It was good to roll up my sleeves and see results. But it wasn’t lost on me that part of why I was burrowing, so gamely, into the cleaning—beyond the time alone with Ev and what my elbow grease might secure for me—was that it gave me a reason to hide. I could taste the humiliation anew every time I thought of Ev’s brother’s face in the window. Saturday loomed, when Birch would descend and give us the thumbs-up or -down. As the week drew to a close, I comforted myself in knowing I wouldn’t have to step beyond the walls of Bittersweet at least until after our inspector arrived.
But on the fifth day, after Ev tromped in from her morning walk and declared, “I’ve decided that I’m much better as an early bird than a night owl, so from now on, I shall go to bed at ten o’clock sharp” (which we both knew was a lie but which we nodded at together in fiendish denial), she further announced, “And I’m going to scrape the porch on my own today, so you’re free, free, free!” I realized that what she was saying in her Ev way was that she wanted the cottage to herself, and, although I took the news somewhat grudgingly, I had known all along that I’d have to leave Bittersweet someday. It was Friday morning. If Ev was right about Galway only coming up on weekends, then he wasn’t at Winloch yet. A stroll through the woods wouldn’t do me any harm, and I’d get to finally explore the place I’d been dreaming of and, yes, researching, for months.

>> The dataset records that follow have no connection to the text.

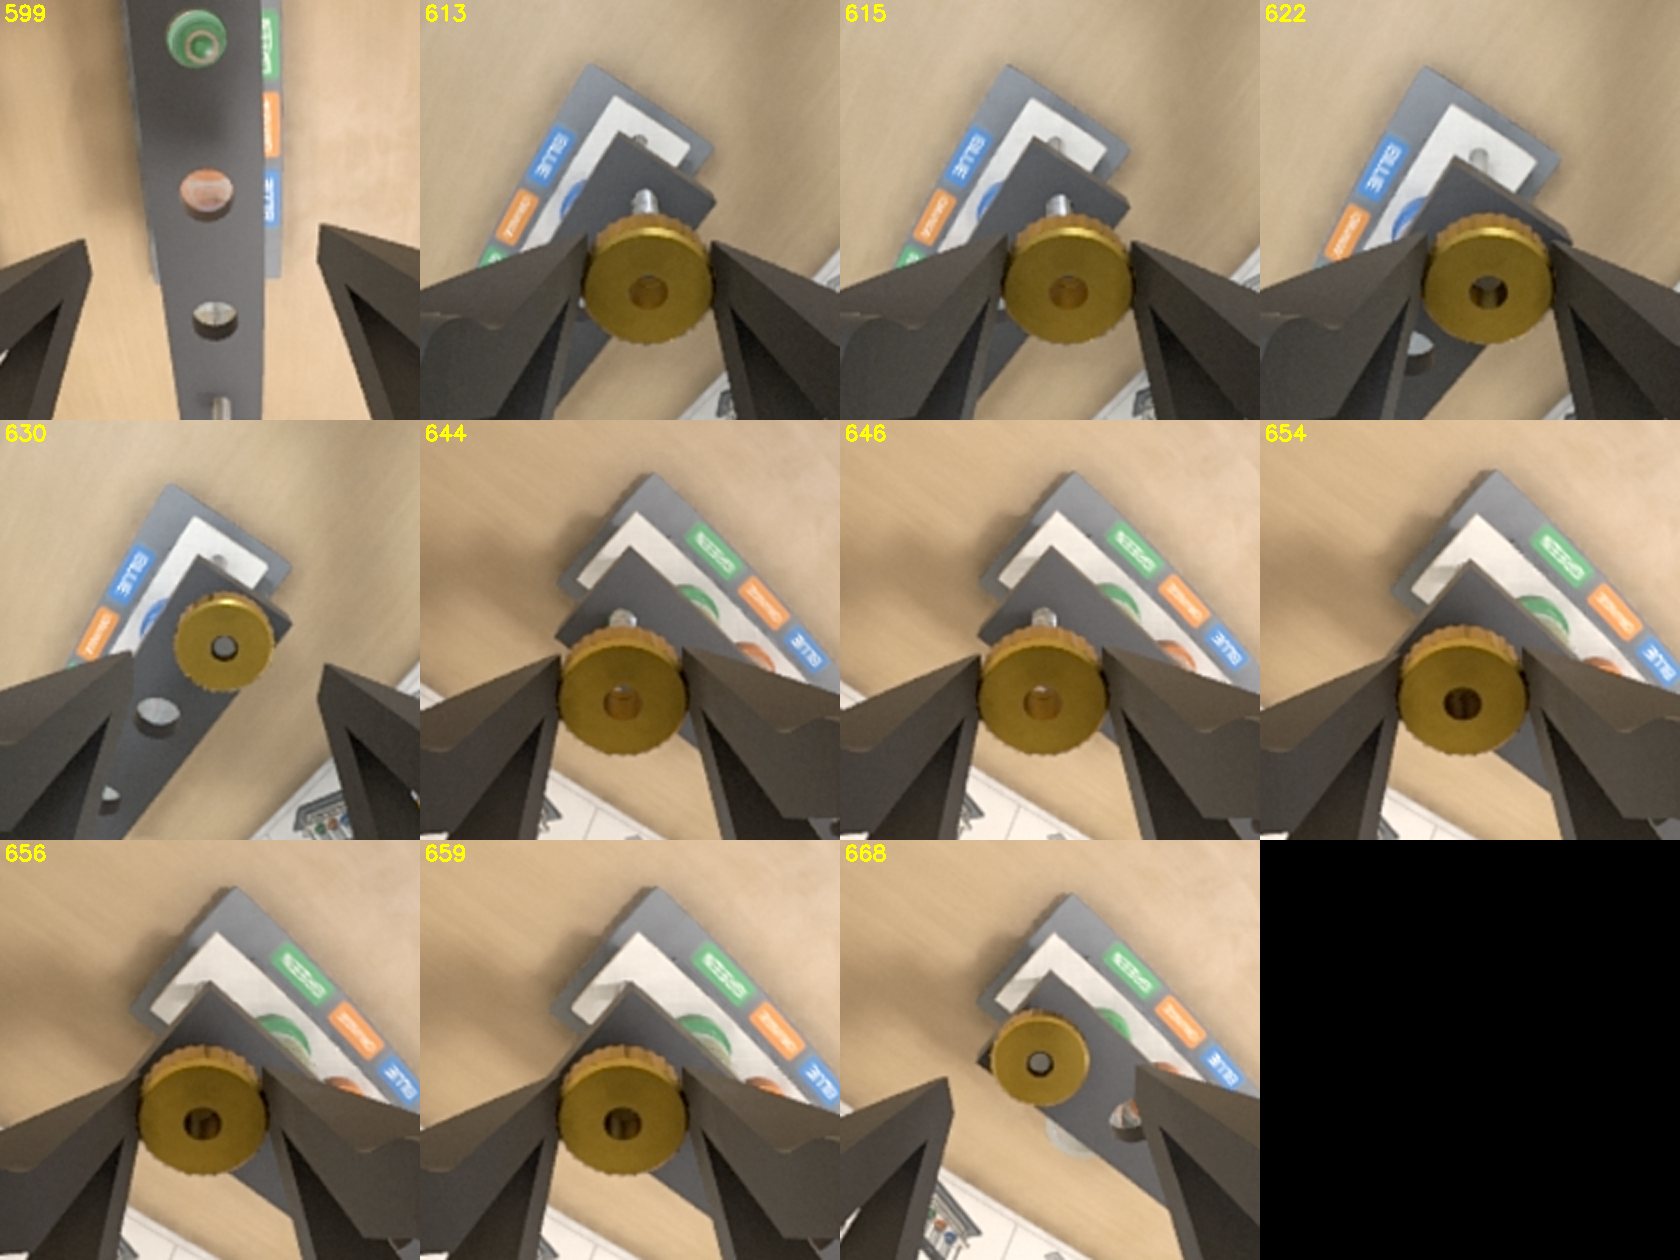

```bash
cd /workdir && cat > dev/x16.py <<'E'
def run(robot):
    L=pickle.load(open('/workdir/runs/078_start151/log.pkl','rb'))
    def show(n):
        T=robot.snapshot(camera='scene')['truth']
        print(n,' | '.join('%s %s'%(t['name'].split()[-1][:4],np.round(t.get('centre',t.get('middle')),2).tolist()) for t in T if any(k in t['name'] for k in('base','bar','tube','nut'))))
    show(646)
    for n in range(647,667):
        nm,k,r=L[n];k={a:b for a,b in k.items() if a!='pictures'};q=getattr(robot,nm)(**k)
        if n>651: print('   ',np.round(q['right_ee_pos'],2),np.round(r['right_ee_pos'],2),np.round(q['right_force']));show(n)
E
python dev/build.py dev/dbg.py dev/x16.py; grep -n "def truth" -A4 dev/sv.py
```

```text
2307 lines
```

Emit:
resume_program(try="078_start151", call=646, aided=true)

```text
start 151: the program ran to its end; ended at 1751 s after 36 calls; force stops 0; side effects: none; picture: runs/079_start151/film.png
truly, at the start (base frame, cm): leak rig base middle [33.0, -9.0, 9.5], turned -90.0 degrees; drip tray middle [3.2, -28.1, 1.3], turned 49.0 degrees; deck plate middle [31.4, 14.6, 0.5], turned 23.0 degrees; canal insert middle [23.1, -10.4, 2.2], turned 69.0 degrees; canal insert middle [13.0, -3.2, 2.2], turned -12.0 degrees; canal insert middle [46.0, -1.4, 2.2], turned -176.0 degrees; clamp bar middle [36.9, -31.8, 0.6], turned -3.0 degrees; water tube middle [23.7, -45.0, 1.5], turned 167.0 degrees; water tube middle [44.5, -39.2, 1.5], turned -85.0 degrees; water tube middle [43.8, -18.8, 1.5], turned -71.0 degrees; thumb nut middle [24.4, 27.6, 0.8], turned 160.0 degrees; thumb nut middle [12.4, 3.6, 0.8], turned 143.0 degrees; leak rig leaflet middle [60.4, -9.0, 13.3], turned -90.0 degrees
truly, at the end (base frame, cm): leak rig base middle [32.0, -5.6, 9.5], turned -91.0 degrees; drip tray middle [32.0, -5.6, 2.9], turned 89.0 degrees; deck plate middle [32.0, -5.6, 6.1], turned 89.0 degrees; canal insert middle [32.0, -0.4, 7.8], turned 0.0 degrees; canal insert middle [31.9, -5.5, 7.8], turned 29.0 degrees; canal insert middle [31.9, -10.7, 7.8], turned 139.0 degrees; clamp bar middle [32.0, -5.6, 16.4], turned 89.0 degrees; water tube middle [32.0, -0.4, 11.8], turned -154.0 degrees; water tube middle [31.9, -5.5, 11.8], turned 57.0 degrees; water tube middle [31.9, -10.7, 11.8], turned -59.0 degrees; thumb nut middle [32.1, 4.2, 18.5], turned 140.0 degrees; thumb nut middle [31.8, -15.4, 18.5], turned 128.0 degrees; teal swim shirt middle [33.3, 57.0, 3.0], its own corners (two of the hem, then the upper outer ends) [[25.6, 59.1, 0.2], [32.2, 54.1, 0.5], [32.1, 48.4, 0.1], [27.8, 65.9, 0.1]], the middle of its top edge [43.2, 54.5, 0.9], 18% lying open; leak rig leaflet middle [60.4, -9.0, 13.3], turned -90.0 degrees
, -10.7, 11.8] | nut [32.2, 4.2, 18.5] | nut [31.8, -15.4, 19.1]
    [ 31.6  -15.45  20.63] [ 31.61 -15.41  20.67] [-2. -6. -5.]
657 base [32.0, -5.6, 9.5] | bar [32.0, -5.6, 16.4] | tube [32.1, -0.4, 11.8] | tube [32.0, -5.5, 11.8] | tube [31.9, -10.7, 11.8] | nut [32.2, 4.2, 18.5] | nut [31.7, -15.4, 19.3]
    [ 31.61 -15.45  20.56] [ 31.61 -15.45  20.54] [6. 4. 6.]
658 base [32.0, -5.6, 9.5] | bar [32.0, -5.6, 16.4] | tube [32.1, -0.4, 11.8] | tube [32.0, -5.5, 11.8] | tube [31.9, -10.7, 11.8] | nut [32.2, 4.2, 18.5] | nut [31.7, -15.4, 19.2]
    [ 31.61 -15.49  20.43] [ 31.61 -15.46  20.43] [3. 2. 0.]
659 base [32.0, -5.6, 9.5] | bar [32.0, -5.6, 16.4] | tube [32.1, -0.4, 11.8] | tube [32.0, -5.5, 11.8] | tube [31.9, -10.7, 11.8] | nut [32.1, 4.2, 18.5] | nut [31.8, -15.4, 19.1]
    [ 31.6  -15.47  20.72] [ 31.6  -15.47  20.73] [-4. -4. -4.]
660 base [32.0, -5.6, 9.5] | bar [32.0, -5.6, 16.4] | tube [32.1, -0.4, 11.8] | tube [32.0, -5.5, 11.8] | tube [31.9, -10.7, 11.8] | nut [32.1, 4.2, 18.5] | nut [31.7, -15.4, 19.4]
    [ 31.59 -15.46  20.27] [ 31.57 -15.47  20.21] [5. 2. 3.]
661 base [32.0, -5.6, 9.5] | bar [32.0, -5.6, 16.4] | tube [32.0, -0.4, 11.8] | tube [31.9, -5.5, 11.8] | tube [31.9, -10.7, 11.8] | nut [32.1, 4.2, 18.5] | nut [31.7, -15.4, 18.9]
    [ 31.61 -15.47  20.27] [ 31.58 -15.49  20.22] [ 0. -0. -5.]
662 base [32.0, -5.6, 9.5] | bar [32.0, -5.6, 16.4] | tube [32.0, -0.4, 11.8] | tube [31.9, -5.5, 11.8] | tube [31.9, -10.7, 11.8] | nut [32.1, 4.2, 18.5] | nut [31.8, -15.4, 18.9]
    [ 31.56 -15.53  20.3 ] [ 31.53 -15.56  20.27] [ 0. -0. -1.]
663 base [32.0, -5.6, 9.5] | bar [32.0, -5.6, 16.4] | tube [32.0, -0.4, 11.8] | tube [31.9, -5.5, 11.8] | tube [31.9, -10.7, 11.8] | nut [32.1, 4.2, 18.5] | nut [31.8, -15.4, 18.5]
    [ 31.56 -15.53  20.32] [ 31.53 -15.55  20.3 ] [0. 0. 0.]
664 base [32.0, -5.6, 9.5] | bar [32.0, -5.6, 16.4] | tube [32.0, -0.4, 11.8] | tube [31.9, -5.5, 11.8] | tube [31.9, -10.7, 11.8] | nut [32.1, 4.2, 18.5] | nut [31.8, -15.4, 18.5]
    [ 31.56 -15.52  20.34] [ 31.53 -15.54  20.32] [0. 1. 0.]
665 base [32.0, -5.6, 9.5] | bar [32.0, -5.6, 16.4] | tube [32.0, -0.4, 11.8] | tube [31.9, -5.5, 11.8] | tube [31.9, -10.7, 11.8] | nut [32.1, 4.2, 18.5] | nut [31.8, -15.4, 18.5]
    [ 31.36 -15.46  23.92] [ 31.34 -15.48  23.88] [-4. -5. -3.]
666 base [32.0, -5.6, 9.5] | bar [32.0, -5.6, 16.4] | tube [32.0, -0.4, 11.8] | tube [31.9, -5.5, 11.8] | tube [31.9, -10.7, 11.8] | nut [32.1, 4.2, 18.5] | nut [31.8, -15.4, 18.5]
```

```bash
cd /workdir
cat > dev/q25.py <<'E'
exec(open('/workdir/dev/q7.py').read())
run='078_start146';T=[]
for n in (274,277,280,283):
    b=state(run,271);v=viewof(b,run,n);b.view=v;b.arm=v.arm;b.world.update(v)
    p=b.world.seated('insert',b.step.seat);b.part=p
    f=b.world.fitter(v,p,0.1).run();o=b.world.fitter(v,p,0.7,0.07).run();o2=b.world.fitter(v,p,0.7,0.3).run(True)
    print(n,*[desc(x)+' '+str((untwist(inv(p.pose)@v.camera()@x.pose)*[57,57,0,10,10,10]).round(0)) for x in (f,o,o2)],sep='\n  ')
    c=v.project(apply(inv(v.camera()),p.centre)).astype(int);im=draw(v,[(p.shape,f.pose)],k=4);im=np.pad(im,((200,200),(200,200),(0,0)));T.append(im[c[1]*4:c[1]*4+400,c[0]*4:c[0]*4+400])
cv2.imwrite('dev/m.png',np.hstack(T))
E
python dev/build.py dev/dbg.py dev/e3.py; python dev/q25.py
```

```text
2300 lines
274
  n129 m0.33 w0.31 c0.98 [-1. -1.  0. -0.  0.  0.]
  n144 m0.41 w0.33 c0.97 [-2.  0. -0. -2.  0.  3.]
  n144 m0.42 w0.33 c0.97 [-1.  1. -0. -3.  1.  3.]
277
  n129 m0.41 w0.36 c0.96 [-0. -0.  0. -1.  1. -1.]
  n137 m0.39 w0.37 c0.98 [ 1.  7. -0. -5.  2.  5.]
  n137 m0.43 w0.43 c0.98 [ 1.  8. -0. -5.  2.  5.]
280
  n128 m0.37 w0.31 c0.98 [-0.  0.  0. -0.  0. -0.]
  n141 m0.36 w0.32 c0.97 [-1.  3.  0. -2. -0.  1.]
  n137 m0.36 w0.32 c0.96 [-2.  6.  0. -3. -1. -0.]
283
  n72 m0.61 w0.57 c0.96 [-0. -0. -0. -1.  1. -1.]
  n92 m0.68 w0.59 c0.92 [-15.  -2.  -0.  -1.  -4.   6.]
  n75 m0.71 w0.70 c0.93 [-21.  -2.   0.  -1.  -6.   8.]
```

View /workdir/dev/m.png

Although Vermont is frigid in the winter, its summertime shimmers. That’s stating the obvious to anyone who knows New England, but it was my brave new world. The mud season that begins in March and lasts well through May buffers one’s mind from winter’s ravages, so that, by the glorious day when neon-green leaf buds first appear on every tree, one can barely remember the bitter February winds streaming off the lake in great, frigid sloughs. Every year, the lake freezes solid around the shoreline, groaning and cracking under the push of the shifting wind, but, in the century-long life of Winloch, the winter had been heard only by the workingmen, men called in to plow the roads, or plumb frozen pipes, men who had the north country in their blood and the dried-up curl of French Canadian on their tongues. Winloch was a summer place, built of pine and screen and not much else, and the Winslows its only, rarefied, inhabitants.
It had been that way for over a century. Ev’s great-great-grandfather Samson Winslow, 1850–1931, paterfamilias—captured in black-and-white photographs, arms akimbo, on the deck of a sloop, in front of a bank, beside his blushing bride—looked at once a dinosaur and a modern man. Only the clothes set him back. The shape of his face—high cheekbones, wry smile—was full of twentieth-century vigor. His mother was Scottish, his father a Brit, and his was iron money, invested in coal money, invested in oil money. Once Samson had made himself a good fortune, he moved his young family to a grand manse in Burlington proper, washed the coal dust and sticky oil from his hands in the limpid lake, and bought himself a tract of farmland that stretched beside its waters. The lake, laid out at the foot of the Green Mountains that gave Vermont its name, reminded him of the lochs of his mother’s homeland. He married that name with his own, and called his paradise Winloch.
Even though the tract Samson obtained was only fifteen miles from town—practically next door, in our car-choked era—in his day, getting there required a migration. White winters were passed in the banks of Burlington and Boston, tranquil summers on sailboats that skimmed the depths. And in between, a twice-yearly trek, first in buggies, then in Model Ts, of wives, sons, daughters, dogs, dresses, chairs, apples, potatoes, novels, tennis rackets. And a twice-weekly delivery of groceries.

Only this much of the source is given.